Current demand and supply dynamics mean that a punitive tax on Russian oil would be both costly for Russia and beneficial for the rest of the world, making it more credible and sustainable than an embargo. The idea deserves a lot more attention than it has received.

CAMBRIDGE – As I write, the Russian army has entered the Ukrainian capital, Kiev. It is now clear that the threat of sanctions has not deterred Russian President Vladimir Putin from launching his invasion. But dealing with the threat can still play two other roles: sanctions can limit Russia’s ability to project power by weakening its economy, and they can set a precedent that could influence Putin’s future behavior vis-à-vis other countries like Georgia, Moldova. , and the Baltic States.

One of the reasons why the threat of sanctions might not have prevented the war is that Russia did not consider them credible.

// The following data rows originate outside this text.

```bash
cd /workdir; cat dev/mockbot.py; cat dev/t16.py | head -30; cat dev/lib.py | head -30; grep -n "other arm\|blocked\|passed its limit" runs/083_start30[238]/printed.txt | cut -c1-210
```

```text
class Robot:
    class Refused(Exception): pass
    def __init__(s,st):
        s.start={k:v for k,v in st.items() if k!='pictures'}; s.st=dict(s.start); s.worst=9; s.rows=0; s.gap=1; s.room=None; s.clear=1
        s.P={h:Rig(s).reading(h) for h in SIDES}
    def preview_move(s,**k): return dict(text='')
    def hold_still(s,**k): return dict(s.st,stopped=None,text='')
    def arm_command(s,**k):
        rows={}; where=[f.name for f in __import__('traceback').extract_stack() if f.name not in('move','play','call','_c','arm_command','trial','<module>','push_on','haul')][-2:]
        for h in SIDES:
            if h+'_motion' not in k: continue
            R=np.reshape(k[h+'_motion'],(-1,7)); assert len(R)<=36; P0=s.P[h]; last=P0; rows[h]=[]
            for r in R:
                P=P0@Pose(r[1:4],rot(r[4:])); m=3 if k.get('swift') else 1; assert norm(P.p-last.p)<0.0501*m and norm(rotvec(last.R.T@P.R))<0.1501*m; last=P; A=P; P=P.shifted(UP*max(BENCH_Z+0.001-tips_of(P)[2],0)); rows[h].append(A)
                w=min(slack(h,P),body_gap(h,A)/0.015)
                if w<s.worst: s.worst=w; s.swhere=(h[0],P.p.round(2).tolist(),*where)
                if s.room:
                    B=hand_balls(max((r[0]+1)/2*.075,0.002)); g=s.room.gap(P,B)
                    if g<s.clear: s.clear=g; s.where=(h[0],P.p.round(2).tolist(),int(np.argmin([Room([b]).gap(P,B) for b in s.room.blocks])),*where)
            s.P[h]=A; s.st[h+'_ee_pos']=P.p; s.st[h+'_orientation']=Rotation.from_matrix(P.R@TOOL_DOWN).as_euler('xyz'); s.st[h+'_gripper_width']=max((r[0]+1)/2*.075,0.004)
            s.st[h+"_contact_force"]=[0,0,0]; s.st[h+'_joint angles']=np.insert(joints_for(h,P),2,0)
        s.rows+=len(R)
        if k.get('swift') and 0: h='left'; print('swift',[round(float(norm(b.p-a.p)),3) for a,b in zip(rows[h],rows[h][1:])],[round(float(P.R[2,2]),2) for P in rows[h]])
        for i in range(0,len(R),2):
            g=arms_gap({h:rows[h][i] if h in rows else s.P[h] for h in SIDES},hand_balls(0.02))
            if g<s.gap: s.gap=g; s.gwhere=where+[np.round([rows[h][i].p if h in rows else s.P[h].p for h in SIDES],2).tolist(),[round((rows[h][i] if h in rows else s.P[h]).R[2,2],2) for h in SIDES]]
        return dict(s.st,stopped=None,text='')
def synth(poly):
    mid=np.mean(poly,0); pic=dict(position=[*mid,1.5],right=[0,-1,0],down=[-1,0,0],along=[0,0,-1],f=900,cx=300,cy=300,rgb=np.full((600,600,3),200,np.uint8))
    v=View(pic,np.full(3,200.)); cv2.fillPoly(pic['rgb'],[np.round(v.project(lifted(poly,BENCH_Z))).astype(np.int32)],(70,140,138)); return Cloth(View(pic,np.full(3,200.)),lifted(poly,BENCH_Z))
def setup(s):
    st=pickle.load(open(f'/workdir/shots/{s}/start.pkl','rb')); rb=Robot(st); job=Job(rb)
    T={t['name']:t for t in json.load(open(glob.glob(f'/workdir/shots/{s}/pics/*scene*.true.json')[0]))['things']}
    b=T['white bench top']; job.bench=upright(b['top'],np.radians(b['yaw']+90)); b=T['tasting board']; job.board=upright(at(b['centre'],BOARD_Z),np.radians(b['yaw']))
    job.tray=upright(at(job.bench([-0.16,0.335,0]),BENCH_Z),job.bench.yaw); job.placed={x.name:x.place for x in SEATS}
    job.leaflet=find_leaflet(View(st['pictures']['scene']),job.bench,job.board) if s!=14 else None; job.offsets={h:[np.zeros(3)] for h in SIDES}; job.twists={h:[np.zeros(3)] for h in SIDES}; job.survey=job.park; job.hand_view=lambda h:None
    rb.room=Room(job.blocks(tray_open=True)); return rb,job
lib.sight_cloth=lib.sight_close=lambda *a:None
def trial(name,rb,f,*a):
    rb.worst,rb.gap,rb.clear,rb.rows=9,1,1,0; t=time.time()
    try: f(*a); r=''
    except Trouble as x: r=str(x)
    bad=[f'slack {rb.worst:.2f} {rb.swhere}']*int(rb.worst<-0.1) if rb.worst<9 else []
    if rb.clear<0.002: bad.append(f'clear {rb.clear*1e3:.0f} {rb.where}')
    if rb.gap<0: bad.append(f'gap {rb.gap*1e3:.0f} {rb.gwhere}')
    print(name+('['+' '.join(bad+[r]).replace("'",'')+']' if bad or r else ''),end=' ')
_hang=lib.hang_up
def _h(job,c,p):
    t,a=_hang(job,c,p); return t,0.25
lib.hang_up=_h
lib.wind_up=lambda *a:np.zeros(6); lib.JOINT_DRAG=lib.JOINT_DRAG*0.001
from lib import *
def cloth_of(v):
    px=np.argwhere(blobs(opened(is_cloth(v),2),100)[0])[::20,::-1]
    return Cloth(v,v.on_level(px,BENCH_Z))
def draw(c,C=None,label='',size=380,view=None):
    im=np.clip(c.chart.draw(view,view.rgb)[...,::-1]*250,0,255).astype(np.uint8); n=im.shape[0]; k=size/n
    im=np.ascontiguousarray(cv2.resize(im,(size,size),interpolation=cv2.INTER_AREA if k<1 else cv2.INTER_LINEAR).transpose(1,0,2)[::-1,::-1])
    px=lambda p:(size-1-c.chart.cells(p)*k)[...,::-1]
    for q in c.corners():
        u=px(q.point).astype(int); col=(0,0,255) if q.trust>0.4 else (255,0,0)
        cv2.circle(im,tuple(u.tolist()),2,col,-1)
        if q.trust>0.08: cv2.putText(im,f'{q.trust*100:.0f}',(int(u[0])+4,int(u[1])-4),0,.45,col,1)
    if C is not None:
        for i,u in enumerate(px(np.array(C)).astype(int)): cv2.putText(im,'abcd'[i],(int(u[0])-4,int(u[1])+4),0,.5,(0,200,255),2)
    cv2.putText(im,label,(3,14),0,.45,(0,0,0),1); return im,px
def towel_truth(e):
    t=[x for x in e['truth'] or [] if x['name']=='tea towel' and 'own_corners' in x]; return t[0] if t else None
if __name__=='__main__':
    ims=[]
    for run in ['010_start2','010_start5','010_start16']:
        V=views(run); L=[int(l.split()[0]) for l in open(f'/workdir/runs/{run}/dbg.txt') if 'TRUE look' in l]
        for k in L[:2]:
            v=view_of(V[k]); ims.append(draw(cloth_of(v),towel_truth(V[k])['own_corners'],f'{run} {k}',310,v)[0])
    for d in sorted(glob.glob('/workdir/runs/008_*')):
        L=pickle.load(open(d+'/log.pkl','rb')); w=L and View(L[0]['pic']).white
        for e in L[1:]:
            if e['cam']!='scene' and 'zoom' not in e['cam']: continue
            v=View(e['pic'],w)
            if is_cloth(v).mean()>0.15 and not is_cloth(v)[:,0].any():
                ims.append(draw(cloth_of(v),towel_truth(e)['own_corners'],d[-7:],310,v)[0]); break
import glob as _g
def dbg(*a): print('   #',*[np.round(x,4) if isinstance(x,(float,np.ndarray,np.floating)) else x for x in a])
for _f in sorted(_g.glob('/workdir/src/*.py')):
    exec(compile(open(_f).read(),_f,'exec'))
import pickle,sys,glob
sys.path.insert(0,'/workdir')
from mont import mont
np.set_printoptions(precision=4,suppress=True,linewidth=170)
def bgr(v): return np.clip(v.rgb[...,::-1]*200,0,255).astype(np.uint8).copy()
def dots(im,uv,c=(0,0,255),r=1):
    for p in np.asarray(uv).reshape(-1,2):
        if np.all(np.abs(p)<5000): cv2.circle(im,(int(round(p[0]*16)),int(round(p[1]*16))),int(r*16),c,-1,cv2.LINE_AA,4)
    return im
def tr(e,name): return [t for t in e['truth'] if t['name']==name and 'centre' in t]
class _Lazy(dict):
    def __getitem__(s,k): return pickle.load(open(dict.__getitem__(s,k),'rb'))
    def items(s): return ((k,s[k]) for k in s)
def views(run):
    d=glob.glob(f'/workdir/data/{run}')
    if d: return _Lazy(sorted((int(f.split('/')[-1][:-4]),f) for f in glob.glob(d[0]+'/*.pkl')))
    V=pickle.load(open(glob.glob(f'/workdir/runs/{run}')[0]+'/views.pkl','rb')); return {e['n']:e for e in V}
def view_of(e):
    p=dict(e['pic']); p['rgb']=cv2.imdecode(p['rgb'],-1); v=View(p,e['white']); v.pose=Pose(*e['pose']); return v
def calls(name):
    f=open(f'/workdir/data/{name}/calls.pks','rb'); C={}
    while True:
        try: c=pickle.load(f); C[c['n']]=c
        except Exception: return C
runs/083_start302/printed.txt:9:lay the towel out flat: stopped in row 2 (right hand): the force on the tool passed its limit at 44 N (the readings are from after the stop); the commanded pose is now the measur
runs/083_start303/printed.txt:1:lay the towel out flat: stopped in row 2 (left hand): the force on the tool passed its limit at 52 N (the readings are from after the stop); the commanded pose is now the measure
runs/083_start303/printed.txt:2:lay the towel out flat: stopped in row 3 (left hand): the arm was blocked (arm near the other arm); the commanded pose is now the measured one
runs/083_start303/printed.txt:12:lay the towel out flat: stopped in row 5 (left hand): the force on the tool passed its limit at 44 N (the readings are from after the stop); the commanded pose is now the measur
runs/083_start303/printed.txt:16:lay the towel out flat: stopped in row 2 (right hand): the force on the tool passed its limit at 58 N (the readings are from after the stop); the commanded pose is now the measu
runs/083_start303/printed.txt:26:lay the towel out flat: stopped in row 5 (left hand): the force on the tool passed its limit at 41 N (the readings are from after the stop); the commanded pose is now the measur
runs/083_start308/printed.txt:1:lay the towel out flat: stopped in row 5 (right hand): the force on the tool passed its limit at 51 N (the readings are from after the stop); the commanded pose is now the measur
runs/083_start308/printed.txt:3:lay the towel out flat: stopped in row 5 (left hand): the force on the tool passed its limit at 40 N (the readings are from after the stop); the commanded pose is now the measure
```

If imposing a sanction is costly, the political will to do so may be weak or evaporate over time. For example, Western consumers are already frustrated by high energy costs. A Russian oil embargo will reduce global energy supplies and drive prices even higher, potentially triggering a backlash against the policy.

This may be the reason why Western countries have not imposed it, opting instead for financial sanctions which have, so far, been disappointing. After all, arguably the most significant sanction to date – the suspension of the Nord Stream 2 gas pipeline that would have delivered Russian natural gas directly to Germany – will put a strain on the already strained European natural gas market.

Sanctions are more effective and credible if they impose large costs on the intended target but result in small costs or even benefits to those imposing them. Finding such sanctions is easier said than done, as the Nord Stream 2 project shows. So what instruments does the West have in its arsenal?

Punitive taxes on Russian oil and gas are one that has received surprisingly little attention. At first glance, taxing a good should increase its price, making energy even more expensive for Western consumers. Law? Wrong!

At stake is what is called tax incidence analysis, which is taught in basic microeconomics courses. A tax on a good, like Russian oil, will affect both supply and demand, changing the price of the good. The magnitude of the price change and who bears the cost of the tax depends on the sensitivity of supply and demand to the tax, or what economists call the elasticity. most elastic the demand, the more the producer bears the cost of the tax because consumers have more options. most inelastic the to supplythe more the producer bears – again – the tax, because he has fewer options.

Fortunately, this is precisely the situation facing the West today. The demand for Russian oil is very elastic, as consumers don’t really care whether the oil they use comes from Russia, the Gulf or elsewhere. They are not willing to pay more for Russian oil if another oil with similar properties is available. Therefore, the price of Russian oil after tax is set by the market price of all other oils.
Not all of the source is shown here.